Related research projects:
Capital markets, Chinese state capitalism & the liberal global financial order
Financialization under state capitalism: steering capital markets in the BRICSS

Next steps: The geopolitics of global finance in the context of US-China competition

Currently, I am developing a larger research project that focuses on examining growing geopolitical contestations within the global financial system in the context of US-China competition – contributing to a better understanding analysis of contemporary reconfigurations within the global economy (‘big picture’). This larger project thereby weaves together and further develops threads from my three existing research areas.

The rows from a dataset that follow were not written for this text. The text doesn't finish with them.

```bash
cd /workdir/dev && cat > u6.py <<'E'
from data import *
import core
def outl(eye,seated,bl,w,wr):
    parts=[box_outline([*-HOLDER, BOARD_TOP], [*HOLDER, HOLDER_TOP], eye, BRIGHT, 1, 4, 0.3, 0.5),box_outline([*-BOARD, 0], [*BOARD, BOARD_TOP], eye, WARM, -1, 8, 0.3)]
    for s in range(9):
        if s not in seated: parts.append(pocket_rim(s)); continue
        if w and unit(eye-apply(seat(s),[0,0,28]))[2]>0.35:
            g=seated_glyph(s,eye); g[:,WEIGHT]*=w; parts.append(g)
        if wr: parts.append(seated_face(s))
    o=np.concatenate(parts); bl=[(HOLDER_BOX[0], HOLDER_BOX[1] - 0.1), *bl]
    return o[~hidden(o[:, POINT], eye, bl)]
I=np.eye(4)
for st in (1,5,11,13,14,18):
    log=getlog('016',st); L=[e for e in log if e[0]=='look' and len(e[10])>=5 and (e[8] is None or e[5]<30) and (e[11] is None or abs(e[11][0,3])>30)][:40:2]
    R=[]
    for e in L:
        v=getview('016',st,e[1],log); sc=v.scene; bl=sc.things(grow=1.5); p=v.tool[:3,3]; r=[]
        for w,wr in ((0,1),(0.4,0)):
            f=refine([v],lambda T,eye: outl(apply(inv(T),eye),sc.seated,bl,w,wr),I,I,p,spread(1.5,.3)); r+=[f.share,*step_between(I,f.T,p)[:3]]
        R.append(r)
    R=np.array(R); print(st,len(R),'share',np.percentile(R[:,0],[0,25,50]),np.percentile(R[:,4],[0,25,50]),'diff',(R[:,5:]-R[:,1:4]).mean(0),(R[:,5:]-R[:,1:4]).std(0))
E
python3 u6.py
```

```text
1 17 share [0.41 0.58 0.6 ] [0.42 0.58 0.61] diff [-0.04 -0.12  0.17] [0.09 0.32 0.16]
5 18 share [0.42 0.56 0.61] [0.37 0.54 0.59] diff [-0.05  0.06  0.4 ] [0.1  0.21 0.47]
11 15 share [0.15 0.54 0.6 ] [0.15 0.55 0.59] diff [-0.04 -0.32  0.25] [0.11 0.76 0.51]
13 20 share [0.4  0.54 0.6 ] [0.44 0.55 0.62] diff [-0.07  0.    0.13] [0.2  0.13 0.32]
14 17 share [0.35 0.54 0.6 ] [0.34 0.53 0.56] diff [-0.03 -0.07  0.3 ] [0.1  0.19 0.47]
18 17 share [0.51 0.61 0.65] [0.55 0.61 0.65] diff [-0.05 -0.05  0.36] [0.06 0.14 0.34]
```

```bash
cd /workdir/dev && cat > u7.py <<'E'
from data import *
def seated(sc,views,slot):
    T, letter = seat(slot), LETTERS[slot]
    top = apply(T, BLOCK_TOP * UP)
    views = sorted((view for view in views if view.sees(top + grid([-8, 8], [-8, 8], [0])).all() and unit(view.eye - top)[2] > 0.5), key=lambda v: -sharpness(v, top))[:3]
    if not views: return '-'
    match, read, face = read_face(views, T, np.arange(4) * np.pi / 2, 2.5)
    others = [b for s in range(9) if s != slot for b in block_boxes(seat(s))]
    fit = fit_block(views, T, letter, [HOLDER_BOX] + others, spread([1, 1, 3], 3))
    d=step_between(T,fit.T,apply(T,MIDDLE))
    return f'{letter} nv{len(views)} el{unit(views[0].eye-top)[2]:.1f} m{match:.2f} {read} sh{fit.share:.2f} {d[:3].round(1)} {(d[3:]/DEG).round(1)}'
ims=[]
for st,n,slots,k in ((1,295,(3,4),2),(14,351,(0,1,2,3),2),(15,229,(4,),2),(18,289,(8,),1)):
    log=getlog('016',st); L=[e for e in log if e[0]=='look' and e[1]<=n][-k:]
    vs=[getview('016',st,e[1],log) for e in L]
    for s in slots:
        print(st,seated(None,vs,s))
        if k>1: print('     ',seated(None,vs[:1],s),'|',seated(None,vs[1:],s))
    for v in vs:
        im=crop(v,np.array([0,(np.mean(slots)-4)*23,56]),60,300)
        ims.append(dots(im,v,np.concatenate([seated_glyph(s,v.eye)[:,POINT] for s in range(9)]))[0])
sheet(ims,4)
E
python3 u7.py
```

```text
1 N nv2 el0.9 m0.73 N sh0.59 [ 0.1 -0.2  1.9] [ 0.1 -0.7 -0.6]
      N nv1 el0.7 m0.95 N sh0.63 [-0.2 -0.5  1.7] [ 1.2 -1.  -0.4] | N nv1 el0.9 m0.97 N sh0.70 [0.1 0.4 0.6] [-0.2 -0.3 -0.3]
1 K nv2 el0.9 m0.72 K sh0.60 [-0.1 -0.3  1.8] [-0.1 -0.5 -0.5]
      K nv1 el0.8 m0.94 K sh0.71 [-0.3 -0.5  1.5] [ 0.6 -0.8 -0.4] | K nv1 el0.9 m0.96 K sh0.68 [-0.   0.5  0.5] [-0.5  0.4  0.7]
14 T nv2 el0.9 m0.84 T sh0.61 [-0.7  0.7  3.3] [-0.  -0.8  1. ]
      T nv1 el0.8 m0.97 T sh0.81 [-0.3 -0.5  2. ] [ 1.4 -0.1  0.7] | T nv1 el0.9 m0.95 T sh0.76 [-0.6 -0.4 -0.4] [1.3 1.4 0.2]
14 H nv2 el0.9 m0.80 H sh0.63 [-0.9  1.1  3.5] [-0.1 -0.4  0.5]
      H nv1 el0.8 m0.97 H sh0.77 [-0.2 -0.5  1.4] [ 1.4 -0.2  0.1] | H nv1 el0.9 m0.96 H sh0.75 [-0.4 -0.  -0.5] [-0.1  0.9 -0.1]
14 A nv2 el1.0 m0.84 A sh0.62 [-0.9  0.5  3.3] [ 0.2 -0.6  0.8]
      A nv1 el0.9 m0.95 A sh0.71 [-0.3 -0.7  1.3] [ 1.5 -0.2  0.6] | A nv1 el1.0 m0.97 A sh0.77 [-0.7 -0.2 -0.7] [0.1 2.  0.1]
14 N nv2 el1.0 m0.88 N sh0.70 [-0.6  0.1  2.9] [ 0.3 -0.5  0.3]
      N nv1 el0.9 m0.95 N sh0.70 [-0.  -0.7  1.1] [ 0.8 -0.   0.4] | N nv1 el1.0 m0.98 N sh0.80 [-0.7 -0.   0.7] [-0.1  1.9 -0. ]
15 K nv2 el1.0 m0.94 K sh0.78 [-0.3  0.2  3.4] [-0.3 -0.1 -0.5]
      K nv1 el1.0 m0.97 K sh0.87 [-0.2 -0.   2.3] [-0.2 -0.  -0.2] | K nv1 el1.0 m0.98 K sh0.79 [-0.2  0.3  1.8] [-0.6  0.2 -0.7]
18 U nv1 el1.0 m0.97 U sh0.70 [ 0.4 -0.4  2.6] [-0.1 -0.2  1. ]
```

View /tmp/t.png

First, while I previously analysed China’s rise in global finance (research area 1), this project focuses on the geopolitical backlash that has resulted from China’s rise and how China adapts its financial opening as a response to this (e.g. pursuing commodity pricing power). Second, while I previously focused on how state-market relationships are facilitated through financial infrastructures (research area 2), this project analyses their role in mediating power relations between states. I thereby analyse both failed and successful attempts in weaponizing them as part of geopolitical conflicts (e.g. failed US investment ban). Third, while I previously conducted a comparative analysis of state-finance configurations across emerging markets (research project 3), this project utilises these findings to understand how diverging state-finance configuration enable or hinder states’ geopolitical strategies and facilitate new geographies of financial cooperation (e.g. BRICS de-dollarisation).